Что ты еще умел делать?!
...Говорят, ты сейчас инженер. У тебя комната в новом доме. Две даже. Да, я вспоминаю теперь, что ты мне писал как-то и о чем-то просил... Ах да! Ты просил выслать тебе, если достану, новых пластинок для патефона. Неужели я не послал? Одновременно ты сообщал мне, что закончил проектирование пресса в десять тысяч тони. Да, теперь я вспомнил: ты действительно инженер. Инженер-конструктор.
Но со стены ты глядишь на меня парнем с залихватским чубом, в кепке, огромной, как глобус; ты такой, каким навсегда остался для меня в песнях и рассказах и каким я не успел быть.
Я пришел в твою организацию, когда винтовку ты уже сдал под расписку в райвоенкомат. Ты носил еще австрийскую шинель, но уже достал где-то легкую голубую рубаху. В коммуне была уже прачка, и рубаха твоя каждые две недели систематически линяла. Она достиралась в конце концов до цвета серого осеннего утра.
Я глядел на тебя с благоговейным почтением. Я хотел быть таким, как ты. Я завидовал тебе, я проклинал свою незадачливую судьбу. Чудак, я не знал еще, что каждое поколение имеет свои замечательные сроки, свои волнующие дороги, свою прекрасную судьбу.
В августе Юльку принимали в комсомол.
— Не принимать! Не принимать! — закричало собрание, когда перепуганная и красная Юлька появилась на сцене. — Не принима-ать!
Но Юлька не расплакалась, как год назад, не убежала, а схватилась обеими руками за край трибуны и храбро посмотрела в зал. «А вот не сбегу отсюда, — упрямо решила она. — Вот не сбегу. Почему они не хотят меня принимать?»
Громче всех кричали печатники. Они сидели в первом ряду, перебивали ораторов, шумели и чувствовали себя здесь хозяевами.
— Сейчас много найдется охотников в комсомол, — кричали они, — а где они были, когда черти дохли?
— Почему они не хотят принимать? — удивлялась Юлька. — Ведь лучше же, когда больше комсомольцев будет.
В защиту Юльки выступили ребята из детской группы и Рябинин.
Рябинин сказал:
— В лице Юлии Сиверцевой, товарищи, к нам в комсомол впервые приходит новое поколение. Откуда оно? Оно из детской коммунистической группы. Это наша смена идет, товарищи!
И собрание вдруг разразилось теплыми аплодисментами. Громче всех аплодировали печатники. Они хлопали долго, дружно, по-комсомольски. Юлька чуть не расплакалась, теперь уже от счастья. Она хотела закричать: «Ребята! Вы не напрасно берете меня в свои ряды. Я буду хорошей комсомолкой. Правда!» Больше всего ей хотелось убедить в этом печатников. Но она не знала, как, какими словами сказать это так, чтобы ей поверили, и, смущенно хлюпая носом, сбежала со сцены.
К ней подошел Рябинин, улыбаясь, протянул обе руки.
— Ну, поздравляю. Юлеша. Поздравляю нового члена комсомола!

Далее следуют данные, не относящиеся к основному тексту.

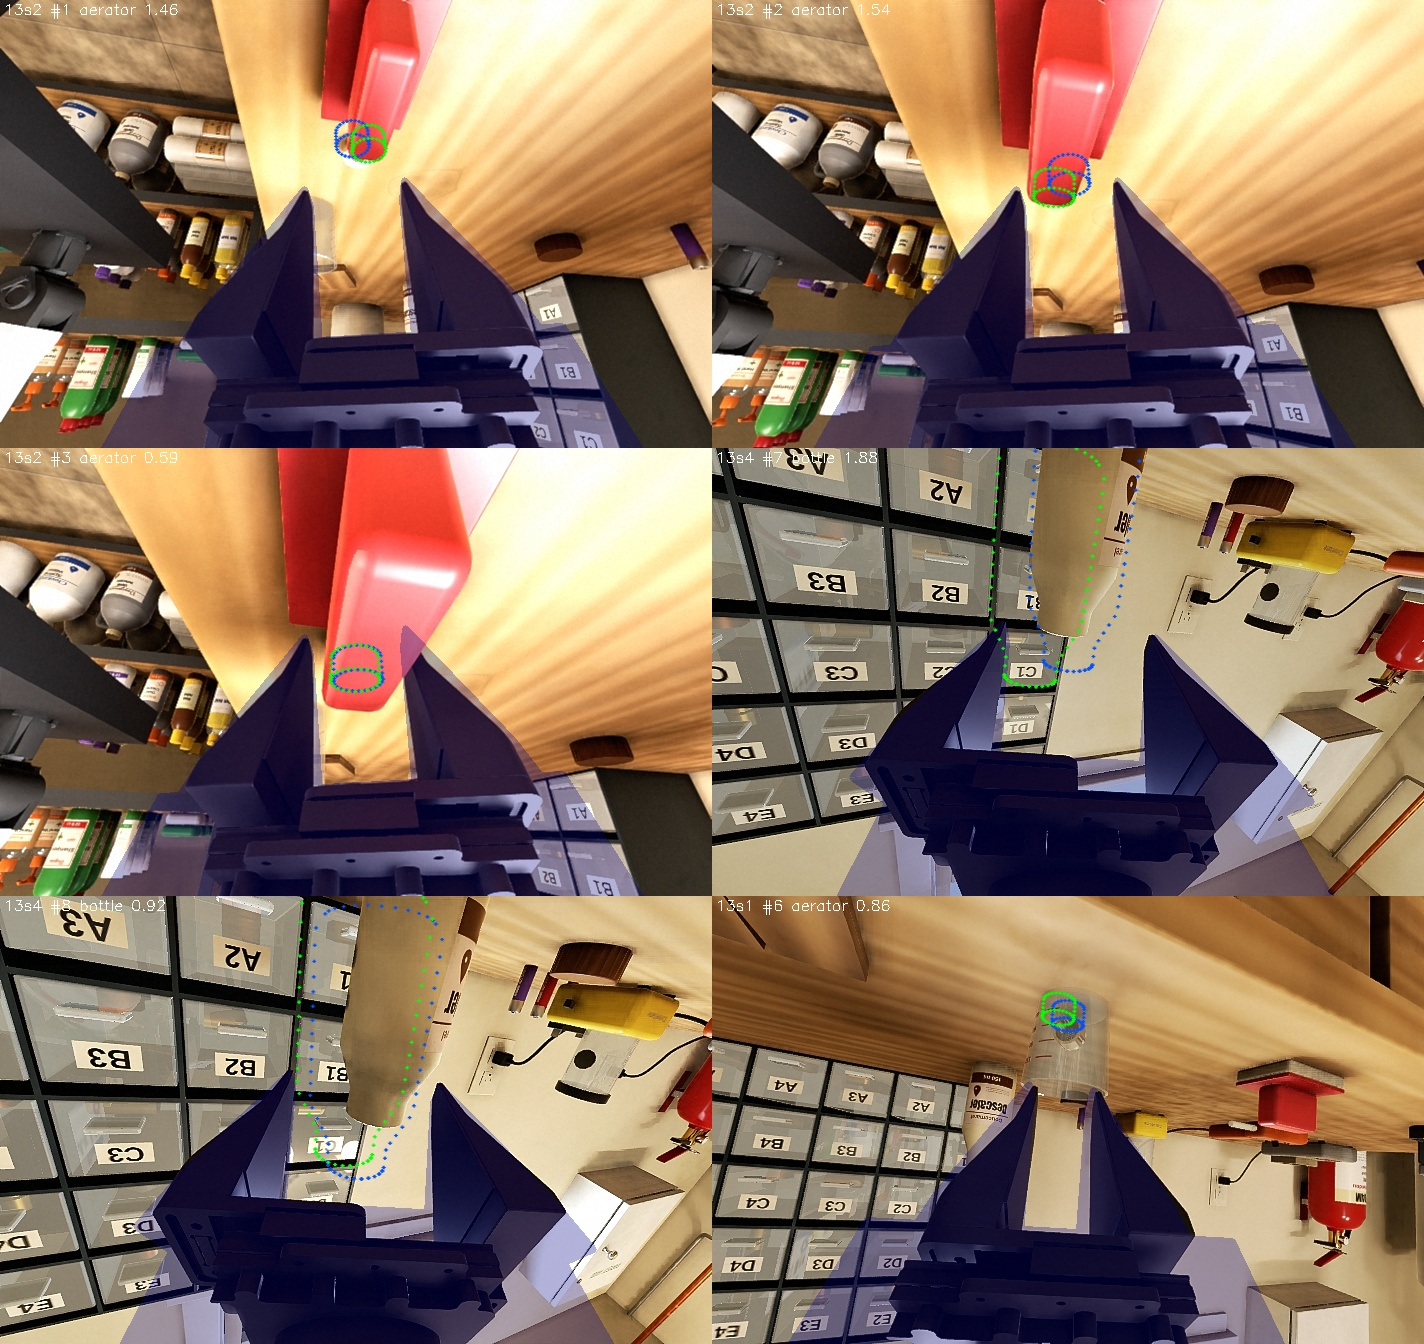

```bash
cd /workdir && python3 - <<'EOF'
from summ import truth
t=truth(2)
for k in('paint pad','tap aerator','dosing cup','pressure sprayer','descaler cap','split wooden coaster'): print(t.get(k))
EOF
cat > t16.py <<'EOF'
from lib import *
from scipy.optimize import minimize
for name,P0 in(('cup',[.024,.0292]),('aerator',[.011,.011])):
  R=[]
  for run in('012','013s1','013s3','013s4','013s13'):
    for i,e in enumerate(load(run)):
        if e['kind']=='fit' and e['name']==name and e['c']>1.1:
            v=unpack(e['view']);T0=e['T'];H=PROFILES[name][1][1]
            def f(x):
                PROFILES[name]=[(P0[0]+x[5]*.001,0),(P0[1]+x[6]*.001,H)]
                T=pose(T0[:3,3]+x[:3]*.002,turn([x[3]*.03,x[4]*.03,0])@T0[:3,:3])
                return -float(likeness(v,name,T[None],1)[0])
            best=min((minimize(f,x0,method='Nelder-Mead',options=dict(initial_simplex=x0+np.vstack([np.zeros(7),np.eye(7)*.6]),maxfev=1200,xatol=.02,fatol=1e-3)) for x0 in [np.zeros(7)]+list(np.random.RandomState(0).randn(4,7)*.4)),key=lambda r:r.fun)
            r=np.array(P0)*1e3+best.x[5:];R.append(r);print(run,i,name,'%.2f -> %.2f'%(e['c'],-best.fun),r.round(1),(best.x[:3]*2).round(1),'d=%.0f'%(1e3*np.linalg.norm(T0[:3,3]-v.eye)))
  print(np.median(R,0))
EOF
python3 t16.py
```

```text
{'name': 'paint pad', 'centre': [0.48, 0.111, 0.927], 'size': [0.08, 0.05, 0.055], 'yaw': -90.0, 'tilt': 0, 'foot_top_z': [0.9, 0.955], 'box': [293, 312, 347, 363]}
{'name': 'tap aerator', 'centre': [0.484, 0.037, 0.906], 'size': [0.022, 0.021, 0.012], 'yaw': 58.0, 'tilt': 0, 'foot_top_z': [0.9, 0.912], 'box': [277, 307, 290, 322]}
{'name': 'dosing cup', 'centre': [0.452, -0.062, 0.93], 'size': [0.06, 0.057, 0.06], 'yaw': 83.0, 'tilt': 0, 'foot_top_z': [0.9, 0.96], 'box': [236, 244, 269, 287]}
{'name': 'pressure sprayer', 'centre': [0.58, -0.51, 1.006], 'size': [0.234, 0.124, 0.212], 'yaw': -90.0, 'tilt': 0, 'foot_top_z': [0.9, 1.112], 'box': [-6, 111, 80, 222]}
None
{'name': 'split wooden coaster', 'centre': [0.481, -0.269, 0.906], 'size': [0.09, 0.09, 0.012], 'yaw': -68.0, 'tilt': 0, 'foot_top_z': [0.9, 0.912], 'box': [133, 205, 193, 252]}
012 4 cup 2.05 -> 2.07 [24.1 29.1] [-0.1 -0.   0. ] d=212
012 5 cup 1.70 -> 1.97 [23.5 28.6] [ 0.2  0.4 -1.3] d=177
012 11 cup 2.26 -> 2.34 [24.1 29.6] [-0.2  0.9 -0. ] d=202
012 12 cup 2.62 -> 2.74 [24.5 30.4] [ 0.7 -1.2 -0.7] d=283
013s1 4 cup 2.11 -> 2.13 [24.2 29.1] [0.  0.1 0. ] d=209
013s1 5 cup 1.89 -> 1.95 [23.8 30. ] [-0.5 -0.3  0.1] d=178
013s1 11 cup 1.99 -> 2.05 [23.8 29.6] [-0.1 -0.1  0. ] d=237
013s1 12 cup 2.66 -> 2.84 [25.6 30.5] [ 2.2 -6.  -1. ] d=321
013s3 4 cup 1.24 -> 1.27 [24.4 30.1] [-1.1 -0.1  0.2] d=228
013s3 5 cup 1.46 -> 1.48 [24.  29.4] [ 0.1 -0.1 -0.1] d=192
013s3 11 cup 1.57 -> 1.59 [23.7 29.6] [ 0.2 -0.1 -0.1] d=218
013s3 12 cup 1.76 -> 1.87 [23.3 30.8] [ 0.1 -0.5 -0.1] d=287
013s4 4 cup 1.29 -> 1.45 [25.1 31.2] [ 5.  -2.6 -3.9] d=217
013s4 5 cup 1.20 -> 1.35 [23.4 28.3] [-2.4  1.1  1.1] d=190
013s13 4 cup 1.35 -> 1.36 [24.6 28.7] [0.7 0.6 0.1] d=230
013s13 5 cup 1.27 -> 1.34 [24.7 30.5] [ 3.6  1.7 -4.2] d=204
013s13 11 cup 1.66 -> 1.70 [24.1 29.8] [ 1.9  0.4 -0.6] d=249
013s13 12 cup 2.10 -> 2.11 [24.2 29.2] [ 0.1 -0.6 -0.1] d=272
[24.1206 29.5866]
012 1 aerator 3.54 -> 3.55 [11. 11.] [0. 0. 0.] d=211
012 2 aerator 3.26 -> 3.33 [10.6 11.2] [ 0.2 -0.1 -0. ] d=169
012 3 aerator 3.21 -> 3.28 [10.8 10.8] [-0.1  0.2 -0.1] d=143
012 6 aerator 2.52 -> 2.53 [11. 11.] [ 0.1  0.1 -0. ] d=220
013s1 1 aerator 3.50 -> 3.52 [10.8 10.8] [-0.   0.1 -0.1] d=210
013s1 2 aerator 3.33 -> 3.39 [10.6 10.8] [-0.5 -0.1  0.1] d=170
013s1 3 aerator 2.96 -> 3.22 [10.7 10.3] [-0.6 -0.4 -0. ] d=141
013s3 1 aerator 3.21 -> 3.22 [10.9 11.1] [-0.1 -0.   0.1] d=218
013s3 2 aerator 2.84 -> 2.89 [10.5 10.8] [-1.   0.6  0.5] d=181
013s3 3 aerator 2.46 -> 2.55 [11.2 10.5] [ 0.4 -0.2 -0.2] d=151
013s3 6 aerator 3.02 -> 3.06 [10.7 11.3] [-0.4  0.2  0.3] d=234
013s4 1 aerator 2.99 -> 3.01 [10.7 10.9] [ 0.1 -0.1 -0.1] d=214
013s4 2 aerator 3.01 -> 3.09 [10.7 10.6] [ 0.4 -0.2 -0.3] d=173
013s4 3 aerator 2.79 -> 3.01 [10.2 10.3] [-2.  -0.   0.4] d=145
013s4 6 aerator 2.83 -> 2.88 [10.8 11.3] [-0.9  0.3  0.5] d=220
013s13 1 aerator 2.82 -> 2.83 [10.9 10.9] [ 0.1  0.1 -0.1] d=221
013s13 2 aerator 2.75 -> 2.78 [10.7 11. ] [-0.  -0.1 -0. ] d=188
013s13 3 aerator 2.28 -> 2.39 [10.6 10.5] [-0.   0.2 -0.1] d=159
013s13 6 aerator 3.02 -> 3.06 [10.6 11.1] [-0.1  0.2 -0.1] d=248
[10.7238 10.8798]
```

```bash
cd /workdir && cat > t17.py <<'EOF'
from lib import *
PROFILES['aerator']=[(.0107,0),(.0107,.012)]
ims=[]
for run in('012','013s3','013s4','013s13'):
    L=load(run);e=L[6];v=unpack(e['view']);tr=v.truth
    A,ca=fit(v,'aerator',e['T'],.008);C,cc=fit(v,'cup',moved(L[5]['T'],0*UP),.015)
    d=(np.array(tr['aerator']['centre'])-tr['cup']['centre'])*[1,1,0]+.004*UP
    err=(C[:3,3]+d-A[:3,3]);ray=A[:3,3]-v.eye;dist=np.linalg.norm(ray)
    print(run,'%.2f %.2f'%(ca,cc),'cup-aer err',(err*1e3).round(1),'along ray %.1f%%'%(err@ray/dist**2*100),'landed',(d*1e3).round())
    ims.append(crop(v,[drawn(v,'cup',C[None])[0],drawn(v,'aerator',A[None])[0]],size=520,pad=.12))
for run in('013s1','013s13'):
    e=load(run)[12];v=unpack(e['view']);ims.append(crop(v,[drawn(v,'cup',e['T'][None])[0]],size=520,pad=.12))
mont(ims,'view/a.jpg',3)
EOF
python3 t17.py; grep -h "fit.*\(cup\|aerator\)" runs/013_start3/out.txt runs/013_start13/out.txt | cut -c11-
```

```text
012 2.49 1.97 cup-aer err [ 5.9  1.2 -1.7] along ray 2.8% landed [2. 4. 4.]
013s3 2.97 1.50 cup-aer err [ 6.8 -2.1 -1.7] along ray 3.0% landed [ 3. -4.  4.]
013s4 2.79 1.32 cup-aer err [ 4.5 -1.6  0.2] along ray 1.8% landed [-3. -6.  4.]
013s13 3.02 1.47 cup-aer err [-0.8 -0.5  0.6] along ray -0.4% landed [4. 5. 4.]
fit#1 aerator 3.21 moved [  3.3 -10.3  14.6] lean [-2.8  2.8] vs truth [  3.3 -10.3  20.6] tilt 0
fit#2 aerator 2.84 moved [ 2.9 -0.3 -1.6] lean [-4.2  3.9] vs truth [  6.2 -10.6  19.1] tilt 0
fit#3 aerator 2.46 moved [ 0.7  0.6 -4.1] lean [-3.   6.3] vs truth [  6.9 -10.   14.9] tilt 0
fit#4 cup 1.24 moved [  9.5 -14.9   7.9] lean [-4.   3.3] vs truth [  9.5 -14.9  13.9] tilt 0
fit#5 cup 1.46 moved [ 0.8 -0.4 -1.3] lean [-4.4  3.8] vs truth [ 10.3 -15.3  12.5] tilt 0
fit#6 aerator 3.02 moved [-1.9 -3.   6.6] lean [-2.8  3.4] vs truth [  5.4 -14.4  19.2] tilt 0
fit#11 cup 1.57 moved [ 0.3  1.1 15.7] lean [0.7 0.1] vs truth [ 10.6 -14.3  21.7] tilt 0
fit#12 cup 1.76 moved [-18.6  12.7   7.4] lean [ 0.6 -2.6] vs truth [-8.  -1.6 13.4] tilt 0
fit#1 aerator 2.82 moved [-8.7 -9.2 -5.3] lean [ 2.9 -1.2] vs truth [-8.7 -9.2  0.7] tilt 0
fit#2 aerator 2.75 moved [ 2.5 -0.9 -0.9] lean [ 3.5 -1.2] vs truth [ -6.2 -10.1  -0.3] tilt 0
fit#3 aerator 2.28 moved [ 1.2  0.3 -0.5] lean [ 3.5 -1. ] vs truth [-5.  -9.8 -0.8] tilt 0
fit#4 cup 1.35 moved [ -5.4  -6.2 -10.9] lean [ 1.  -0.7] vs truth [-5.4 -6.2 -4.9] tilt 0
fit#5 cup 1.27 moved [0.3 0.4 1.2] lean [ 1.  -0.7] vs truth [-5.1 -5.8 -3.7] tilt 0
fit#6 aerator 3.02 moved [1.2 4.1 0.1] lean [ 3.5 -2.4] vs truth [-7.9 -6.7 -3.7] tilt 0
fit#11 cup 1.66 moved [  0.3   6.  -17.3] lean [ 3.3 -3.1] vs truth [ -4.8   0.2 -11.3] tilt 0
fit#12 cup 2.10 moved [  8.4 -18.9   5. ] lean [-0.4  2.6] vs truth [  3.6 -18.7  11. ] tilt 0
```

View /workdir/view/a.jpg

— Рябинин! — взволнованно ответила она, — Рябинин! Ты увидишь! Я буду хорошей комсомолкой. Вот ты увидишь! Правда!
— Я верю, — засмеялся он.
Но ей казалось, что он легкомысленно относится к ее словам. Зачем он смеется? Она уже не девочка. Вчера еще, даже сегодня, даже два часа назад она была девочкой. Сейчас — нет. Сейчас она комсомолка. В Италии комсомольцев бросают в бездонные тюремные колодцы. В Китае комсомольцам рубят головы. Нет, она уже не девочка, и ей стыдно, что она чуть не расплакалась на собрании от счастья, от счастья быть в комсомоле. Комсомольцы не плачут.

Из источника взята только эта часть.